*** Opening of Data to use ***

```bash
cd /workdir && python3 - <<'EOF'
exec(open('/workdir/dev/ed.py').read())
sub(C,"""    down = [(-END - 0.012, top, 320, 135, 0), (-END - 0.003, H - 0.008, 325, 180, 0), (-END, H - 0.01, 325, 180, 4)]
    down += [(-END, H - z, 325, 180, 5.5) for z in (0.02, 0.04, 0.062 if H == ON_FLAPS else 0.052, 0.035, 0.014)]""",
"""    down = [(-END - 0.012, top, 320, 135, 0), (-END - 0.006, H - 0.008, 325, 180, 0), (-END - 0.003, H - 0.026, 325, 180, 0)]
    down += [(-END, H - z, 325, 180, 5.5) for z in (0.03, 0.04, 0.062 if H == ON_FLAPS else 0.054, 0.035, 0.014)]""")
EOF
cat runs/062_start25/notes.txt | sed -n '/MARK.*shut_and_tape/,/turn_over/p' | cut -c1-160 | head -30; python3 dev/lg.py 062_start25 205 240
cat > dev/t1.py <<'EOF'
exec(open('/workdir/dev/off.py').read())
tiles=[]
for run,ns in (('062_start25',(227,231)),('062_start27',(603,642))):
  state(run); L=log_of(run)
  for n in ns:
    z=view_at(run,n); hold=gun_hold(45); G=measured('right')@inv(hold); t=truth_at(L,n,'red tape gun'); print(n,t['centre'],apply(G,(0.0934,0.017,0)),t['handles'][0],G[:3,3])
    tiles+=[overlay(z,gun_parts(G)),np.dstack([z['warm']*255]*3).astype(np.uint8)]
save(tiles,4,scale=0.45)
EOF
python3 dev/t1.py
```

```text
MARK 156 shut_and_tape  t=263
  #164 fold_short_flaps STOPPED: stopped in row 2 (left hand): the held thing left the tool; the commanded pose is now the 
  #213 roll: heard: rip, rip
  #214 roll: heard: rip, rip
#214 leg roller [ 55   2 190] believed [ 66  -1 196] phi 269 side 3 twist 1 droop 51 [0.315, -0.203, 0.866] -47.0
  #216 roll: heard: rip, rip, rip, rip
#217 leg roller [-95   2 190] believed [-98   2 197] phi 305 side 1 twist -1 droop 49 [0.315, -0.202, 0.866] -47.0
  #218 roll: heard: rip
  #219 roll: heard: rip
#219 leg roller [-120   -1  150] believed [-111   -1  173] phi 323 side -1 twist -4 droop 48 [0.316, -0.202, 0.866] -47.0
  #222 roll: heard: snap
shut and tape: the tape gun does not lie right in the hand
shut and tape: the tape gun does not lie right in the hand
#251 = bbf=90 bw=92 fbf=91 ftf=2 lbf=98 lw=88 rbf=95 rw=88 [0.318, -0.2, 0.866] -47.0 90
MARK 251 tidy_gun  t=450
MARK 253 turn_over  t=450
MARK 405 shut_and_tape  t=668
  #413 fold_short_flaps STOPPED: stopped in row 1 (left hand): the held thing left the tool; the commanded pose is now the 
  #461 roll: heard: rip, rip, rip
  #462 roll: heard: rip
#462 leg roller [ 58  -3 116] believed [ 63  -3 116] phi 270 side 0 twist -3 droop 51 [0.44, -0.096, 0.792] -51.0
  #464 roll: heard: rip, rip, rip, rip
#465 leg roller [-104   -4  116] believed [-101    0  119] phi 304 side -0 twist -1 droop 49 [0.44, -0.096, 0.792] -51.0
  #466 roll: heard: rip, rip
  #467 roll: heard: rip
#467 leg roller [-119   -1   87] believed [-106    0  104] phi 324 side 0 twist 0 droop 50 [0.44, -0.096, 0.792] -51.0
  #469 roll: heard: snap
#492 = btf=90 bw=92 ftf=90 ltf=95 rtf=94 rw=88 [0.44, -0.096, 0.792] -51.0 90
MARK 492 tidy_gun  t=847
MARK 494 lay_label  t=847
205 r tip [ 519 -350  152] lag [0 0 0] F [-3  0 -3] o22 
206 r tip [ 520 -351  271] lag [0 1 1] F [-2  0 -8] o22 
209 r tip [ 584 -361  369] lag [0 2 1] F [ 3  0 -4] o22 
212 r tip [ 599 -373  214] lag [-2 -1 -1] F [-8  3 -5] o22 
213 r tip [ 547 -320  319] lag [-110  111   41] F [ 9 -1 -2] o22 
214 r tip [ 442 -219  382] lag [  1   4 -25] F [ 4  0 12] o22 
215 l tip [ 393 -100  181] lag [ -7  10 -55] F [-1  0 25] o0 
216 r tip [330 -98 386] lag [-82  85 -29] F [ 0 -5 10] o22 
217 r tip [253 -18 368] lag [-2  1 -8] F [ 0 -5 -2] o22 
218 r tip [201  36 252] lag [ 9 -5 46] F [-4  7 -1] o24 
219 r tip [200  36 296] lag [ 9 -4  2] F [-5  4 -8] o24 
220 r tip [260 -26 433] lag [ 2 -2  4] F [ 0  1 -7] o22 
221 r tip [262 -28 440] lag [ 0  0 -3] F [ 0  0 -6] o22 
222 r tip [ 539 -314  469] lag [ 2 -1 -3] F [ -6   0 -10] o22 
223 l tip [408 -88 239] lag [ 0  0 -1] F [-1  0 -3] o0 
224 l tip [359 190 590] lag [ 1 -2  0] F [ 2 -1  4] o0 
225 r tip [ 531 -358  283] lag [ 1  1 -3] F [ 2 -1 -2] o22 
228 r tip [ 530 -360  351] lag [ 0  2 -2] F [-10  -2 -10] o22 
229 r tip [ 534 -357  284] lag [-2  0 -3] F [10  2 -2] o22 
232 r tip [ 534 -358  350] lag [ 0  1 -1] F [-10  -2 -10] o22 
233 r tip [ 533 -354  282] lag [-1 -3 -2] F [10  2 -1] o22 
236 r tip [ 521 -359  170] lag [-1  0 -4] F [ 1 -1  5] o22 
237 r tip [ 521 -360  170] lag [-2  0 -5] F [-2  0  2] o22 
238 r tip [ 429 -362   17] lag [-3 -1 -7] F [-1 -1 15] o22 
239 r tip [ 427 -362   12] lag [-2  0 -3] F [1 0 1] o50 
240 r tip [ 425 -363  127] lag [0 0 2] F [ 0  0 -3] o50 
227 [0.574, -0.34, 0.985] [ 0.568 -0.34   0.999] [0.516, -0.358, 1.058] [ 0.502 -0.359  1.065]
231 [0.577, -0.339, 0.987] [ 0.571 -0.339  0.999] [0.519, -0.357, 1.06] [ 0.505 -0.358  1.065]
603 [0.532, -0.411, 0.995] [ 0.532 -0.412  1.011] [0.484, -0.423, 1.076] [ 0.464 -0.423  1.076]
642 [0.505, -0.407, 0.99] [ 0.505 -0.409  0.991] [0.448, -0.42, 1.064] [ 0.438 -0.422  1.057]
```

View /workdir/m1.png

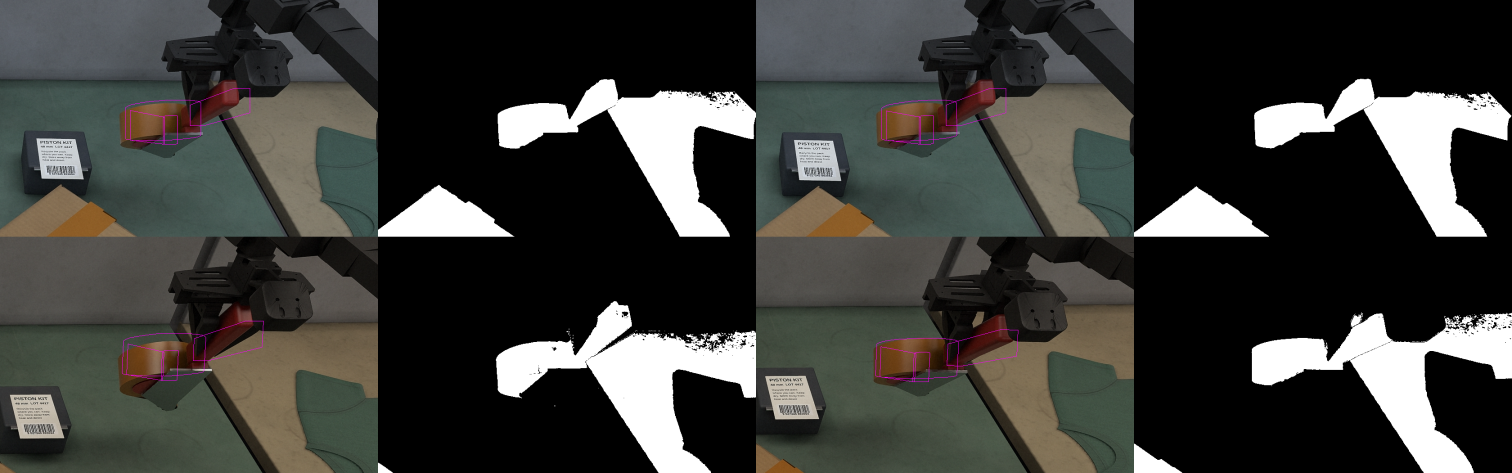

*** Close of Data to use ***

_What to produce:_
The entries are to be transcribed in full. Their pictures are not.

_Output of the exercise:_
```bash
cd /workdir && python3 - <<'EOF'
exec(open('/workdir/dev/ed.py').read())
sub(C,"""    down = [(-END - 0.012, top, 320, 135, 0), (-END - 0.003, H - 0.008, 325, 180, 0), (-END, H - 0.01, 325, 180, 4)]
    down += [(-END, H - z, 325, 180, 5.5) for z in (0.02, 0.04, 0.062 if H == ON_FLAPS else 0.052, 0.035, 0.014)]""",
"""    down = [(-END - 0.012, top, 320, 135, 0), (-END - 0.006, H - 0.008, 325, 180, 0), (-END - 0.003, H - 0.026, 325, 180, 0)]
    down += [(-END, H - z, 325, 180, 5.5) for z in (0.03, 0.04, 0.062 if H == ON_FLAPS else 0.054, 0.035, 0.014)]""")
EOF
cat runs/062_start25/notes.txt | sed -n '/MARK.*shut_and_tape/,/turn_over/p' | cut -c1-160 | head -30; python3 dev/lg.py 062_start25 205 240
cat > dev/t1.py <<'EOF'
exec(open('/workdir/dev/off.py').read())
tiles=[]
for run,ns in (('062_start25',(227,231)),('062_start27',(603,642))):
  state(run); L=log_of(run)
  for n in ns:
    z=view_at(run,n); hold=gun_hold(45); G=measured('right')@inv(hold); t=truth_at(L,n,'red tape gun'); print(n,t['centre'],apply(G,(0.0934,0.017,0)),t['handles'][0],G[:3,3])
    tiles+=[overlay(z,gun_parts(G)),np.dstack([z['warm']*255]*3).astype(np.uint8)]
save(tiles,4,scale=0.45)
EOF
python3 dev/t1.py
```

```text
MARK 156 shut_and_tape  t=263
  #164 fold_short_flaps STOPPED: stopped in row 2 (left hand): the held thing left the tool; the commanded pose is now the 
  #213 roll: heard: rip, rip
  #214 roll: heard: rip, rip
#214 leg roller [ 55   2 190] believed [ 66  -1 196] phi 269 side 3 twist 1 droop 51 [0.315, -0.203, 0.866] -47.0
  #216 roll: heard: rip, rip, rip, rip
#217 leg roller [-95   2 190] believed [-98   2 197] phi 305 side 1 twist -1 droop 49 [0.315, -0.202, 0.866] -47.0
  #218 roll: heard: rip
  #219 roll: heard: rip
#219 leg roller [-120   -1  150] believed [-111   -1  173] phi 323 side -1 twist -4 droop 48 [0.316, -0.202, 0.866] -47.0
  #222 roll: heard: snap
shut and tape: the tape gun does not lie right in the hand
shut and tape: the tape gun does not lie right in the hand
#251 = bbf=90 bw=92 fbf=91 ftf=2 lbf=98 lw=88 rbf=95 rw=88 [0.318, -0.2, 0.866] -47.0 90
MARK 251 tidy_gun  t=450
MARK 253 turn_over  t=450
MARK 405 shut_and_tape  t=668
  #413 fold_short_flaps STOPPED: stopped in row 1 (left hand): the held thing left the tool; the commanded pose is now the 
  #461 roll: heard: rip, rip, rip
  #462 roll: heard: rip
#462 leg roller [ 58  -3 116] believed [ 63  -3 116] phi 270 side 0 twist -3 droop 51 [0.44, -0.096, 0.792] -51.0
  #464 roll: heard: rip, rip, rip, rip
#465 leg roller [-104   -4  116] believed [-101    0  119] phi 304 side -0 twist -1 droop 49 [0.44, -0.096, 0.792] -51.0
  #466 roll: heard: rip, rip
  #467 roll: heard: rip
#467 leg roller [-119   -1   87] believed [-106    0  104] phi 324 side 0 twist 0 droop 50 [0.44, -0.096, 0.792] -51.0
  #469 roll: heard: snap
#492 = btf=90 bw=92 ftf=90 ltf=95 rtf=94 rw=88 [0.44, -0.096, 0.792] -51.0 90
MARK 492 tidy_gun  t=847
MARK 494 lay_label  t=847
205 r tip [ 519 -350  152] lag [0 0 0] F [-3  0 -3] o22 
206 r tip [ 520 -351  271] lag [0 1 1] F [-2  0 -8] o22 
209 r tip [ 584 -361  369] lag [0 2 1] F [ 3  0 -4] o22 
212 r tip [ 599 -373  214] lag [-2 -1 -1] F [-8  3 -5] o22 
213 r tip [ 547 -320  319] lag [-110  111   41] F [ 9 -1 -2] o22 
214 r tip [ 442 -219  382] lag [  1   4 -25] F [ 4  0 12] o22 
215 l tip [ 393 -100  181] lag [ -7  10 -55] F [-1  0 25] o0 
216 r tip [330 -98 386] lag [-82  85 -29] F [ 0 -5 10] o22 
217 r tip [253 -18 368] lag [-2  1 -8] F [ 0 -5 -2] o22 
218 r tip [201  36 252] lag [ 9 -5 46] F [-4  7 -1] o24 
219 r tip [200  36 296] lag [ 9 -4  2] F [-5  4 -8] o24 
220 r tip [260 -26 433] lag [ 2 -2  4] F [ 0  1 -7] o22 
221 r tip [262 -28 440] lag [ 0  0 -3] F [ 0  0 -6] o22 
222 r tip [ 539 -314  469] lag [ 2 -1 -3] F [ -6   0 -10] o22 
223 l tip [408 -88 239] lag [ 0  0 -1] F [-1  0 -3] o0 
224 l tip [359 190 590] lag [ 1 -2  0] F [ 2 -1  4] o0 
225 r tip [ 531 -358  283] lag [ 1  1 -3] F [ 2 -1 -2] o22 
228 r tip [ 530 -360  351] lag [ 0  2 -2] F [-10  -2 -10] o22 
229 r tip [ 534 -357  284] lag [-2  0 -3] F [10  2 -2] o22 
232 r tip [ 534 -358  350] lag [ 0  1 -1] F [-10  -2 -10] o22 
233 r tip [ 533 -354  282] lag [-1 -3 -2] F [10  2 -1] o22 
236 r tip [ 521 -359  170] lag [-1  0 -4] F [ 1 -1  5] o22 
237 r tip [ 521 -360  170] lag [-2  0 -5] F [-2  0  2] o22 
238 r tip [ 429 -362   17] lag [-3 -1 -7] F [-1 -1 15] o22 
239 r tip [ 427 -362   12] lag [-2  0 -3] F [1 0 1] o50 
240 r tip [ 425 -363  127] lag [0 0 2] F [ 0  0 -3] o50 
227 [0.574, -0.34, 0.985] [ 0.568 -0.34   0.999] [0.516, -0.358, 1.058] [ 0.502 -0.359  1.065]
231 [0.577, -0.339, 0.987] [ 0.571 -0.339  0.999] [0.519, -0.357, 1.06] [ 0.505 -0.358  1.065]
603 [0.532, -0.411, 0.995] [ 0.532 -0.412  1.011] [0.484, -0.423, 1.076] [ 0.464 -0.423  1.076]
642 [0.505, -0.407, 0.99] [ 0.505 -0.409  0.991] [0.448, -0.42, 1.064] [ 0.438 -0.422  1.057]
```

View /workdir/m1.png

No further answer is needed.